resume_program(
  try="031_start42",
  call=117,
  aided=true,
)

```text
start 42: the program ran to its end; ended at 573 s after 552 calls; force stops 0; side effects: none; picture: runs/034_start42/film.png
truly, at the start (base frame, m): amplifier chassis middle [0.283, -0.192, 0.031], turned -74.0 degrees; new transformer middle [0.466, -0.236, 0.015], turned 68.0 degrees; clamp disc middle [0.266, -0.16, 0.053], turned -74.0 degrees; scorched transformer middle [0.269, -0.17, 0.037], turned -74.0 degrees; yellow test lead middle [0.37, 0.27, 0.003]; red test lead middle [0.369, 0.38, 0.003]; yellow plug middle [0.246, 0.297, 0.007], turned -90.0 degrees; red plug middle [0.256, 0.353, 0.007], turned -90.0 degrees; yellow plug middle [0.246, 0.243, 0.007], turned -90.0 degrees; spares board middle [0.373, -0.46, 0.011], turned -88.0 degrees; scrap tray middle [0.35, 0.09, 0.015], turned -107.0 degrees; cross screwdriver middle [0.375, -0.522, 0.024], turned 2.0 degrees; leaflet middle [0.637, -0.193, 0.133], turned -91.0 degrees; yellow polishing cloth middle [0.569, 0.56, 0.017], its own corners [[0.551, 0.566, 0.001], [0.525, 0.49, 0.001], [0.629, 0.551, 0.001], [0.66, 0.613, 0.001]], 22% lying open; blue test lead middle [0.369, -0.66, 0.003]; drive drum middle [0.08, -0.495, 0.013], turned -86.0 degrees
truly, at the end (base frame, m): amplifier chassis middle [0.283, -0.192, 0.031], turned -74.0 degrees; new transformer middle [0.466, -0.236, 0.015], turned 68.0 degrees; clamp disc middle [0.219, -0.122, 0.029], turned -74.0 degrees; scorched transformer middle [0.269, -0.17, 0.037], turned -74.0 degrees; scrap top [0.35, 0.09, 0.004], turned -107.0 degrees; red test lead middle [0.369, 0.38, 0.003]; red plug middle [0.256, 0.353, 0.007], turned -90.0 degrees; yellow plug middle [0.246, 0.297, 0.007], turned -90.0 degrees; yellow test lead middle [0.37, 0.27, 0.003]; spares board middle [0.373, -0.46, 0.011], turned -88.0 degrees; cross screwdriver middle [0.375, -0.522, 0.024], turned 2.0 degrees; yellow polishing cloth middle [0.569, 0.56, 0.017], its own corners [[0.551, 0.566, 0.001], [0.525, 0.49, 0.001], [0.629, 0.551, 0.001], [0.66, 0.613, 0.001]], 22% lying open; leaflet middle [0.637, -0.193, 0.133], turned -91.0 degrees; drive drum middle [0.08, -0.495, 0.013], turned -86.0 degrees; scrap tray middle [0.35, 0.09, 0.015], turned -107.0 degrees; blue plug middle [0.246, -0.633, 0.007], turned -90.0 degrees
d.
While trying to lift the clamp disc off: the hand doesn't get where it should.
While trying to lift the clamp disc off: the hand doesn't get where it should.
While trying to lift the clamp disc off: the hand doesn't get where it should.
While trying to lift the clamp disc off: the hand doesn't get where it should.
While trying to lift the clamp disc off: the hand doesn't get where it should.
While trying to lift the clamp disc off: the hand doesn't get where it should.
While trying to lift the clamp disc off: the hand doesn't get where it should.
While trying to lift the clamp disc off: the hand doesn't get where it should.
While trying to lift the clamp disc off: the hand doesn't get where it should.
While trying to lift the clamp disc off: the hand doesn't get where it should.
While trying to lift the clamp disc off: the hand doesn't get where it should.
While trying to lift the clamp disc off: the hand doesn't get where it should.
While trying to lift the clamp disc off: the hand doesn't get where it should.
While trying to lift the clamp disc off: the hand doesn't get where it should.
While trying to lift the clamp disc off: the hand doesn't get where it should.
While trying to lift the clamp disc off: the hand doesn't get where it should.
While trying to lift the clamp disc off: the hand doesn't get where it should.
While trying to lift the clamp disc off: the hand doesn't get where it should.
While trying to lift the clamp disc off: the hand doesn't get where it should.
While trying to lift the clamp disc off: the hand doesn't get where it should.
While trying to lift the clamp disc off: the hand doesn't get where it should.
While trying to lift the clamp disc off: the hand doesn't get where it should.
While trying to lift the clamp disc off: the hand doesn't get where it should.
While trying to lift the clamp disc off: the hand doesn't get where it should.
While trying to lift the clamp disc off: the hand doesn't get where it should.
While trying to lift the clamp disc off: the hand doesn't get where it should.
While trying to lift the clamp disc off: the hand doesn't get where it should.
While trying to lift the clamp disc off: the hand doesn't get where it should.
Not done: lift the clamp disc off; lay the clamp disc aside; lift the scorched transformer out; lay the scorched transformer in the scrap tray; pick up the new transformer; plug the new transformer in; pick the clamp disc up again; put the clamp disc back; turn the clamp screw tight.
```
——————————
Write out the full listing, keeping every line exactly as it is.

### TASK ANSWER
resume_program(
  try="031_start42",
  call=117,
  aided=true,
)

```text
start 42: the program ran to its end; ended at 573 s after 552 calls; force stops 0; side effects: none; picture: runs/034_start42/film.png
truly, at the start (base frame, m): amplifier chassis middle [0.283, -0.192, 0.031], turned -74.0 degrees; new transformer middle [0.466, -0.236, 0.015], turned 68.0 degrees; clamp disc middle [0.266, -0.16, 0.053], turned -74.0 degrees; scorched transformer middle [0.269, -0.17, 0.037], turned -74.0 degrees; yellow test lead middle [0.37, 0.27, 0.003]; red test lead middle [0.369, 0.38, 0.003]; yellow plug middle [0.246, 0.297, 0.007], turned -90.0 degrees; red plug middle [0.256, 0.353, 0.007], turned -90.0 degrees; yellow plug middle [0.246, 0.243, 0.007], turned -90.0 degrees; spares board middle [0.373, -0.46, 0.011], turned -88.0 degrees; scrap tray middle [0.35, 0.09, 0.015], turned -107.0 degrees; cross screwdriver middle [0.375, -0.522, 0.024], turned 2.0 degrees; leaflet middle [0.637, -0.193, 0.133], turned -91.0 degrees; yellow polishing cloth middle [0.569, 0.56, 0.017], its own corners [[0.551, 0.566, 0.001], [0.525, 0.49, 0.001], [0.629, 0.551, 0.001], [0.66, 0.613, 0.001]], 22% lying open; blue test lead middle [0.369, -0.66, 0.003]; drive drum middle [0.08, -0.495, 0.013], turned -86.0 degrees
truly, at the end (base frame, m): amplifier chassis middle [0.283, -0.192, 0.031], turned -74.0 degrees; new transformer middle [0.466, -0.236, 0.015], turned 68.0 degrees; clamp disc middle [0.219, -0.122, 0.029], turned -74.0 degrees; scorched transformer middle [0.269, -0.17, 0.037], turned -74.0 degrees; scrap top [0.35, 0.09, 0.004], turned -107.0 degrees; red test lead middle [0.369, 0.38, 0.003]; red plug middle [0.256, 0.353, 0.007], turned -90.0 degrees; yellow plug middle [0.246, 0.297, 0.007], turned -90.0 degrees; yellow test lead middle [0.37, 0.27, 0.003]; spares board middle [0.373, -0.46, 0.011], turned -88.0 degrees; cross screwdriver middle [0.375, -0.522, 0.024], turned 2.0 degrees; yellow polishing cloth middle [0.569, 0.56, 0.017], its own corners [[0.551, 0.566, 0.001], [0.525, 0.49, 0.001], [0.629, 0.551, 0.001], [0.66, 0.613, 0.001]], 22% lying open; leaflet middle [0.637, -0.193, 0.133], turned -91.0 degrees; drive drum middle [0.08, -0.495, 0.013], turned -86.0 degrees; scrap tray middle [0.35, 0.09, 0.015], turned -107.0 degrees; blue plug middle [0.246, -0.633, 0.007], turned -90.0 degrees
d.
While trying to lift the clamp disc off: the hand doesn't get where it should.
While trying to lift the clamp disc off: the hand doesn't get where it should.
While trying to lift the clamp disc off: the hand doesn't get where it should.
While trying to lift the clamp disc off: the hand doesn't get where it should.
While trying to lift the clamp disc off: the hand doesn't get where it should.
While trying to lift the clamp disc off: the hand doesn't get where it should.
While trying to lift the clamp disc off: the hand doesn't get where it should.
While trying to lift the clamp disc off: the hand doesn't get where it should.
While trying to lift the clamp disc off: the hand doesn't get where it should.
While trying to lift the clamp disc off: the hand doesn't get where it should.
While trying to lift the clamp disc off: the hand doesn't get where it should.
While trying to lift the clamp disc off: the hand doesn't get where it should.
While trying to lift the clamp disc off: the hand doesn't get where it should.
While trying to lift the clamp disc off: the hand doesn't get where it should.
While trying to lift the clamp disc off: the hand doesn't get where it should.
While trying to lift the clamp disc off: the hand doesn't get where it should.
While trying to lift the clamp disc off: the hand doesn't get where it should.
While trying to lift the clamp disc off: the hand doesn't get where it should.
While trying to lift the clamp disc off: the hand doesn't get where it should.
While trying to lift the clamp disc off: the hand doesn't get where it should.
While trying to lift the clamp disc off: the hand doesn't get where it should.
While trying to lift the clamp disc off: the hand doesn't get where it should.
While trying to lift the clamp disc off: the hand doesn't get where it should.
While trying to lift the clamp disc off: the hand doesn't get where it should.
While trying to lift the clamp disc off: the hand doesn't get where it should.
While trying to lift the clamp disc off: the hand doesn't get where it should.
While trying to lift the clamp disc off: the hand doesn't get where it should.
While trying to lift the clamp disc off: the hand doesn't get where it should.
Not done: lift the clamp disc off; lay the clamp disc aside; lift the scorched transformer out; lay the scorched transformer in the scrap tray; pick up the new transformer; plug the new transformer in; pick the clamp disc up again; put the clamp disc back; turn the clamp screw tight.
```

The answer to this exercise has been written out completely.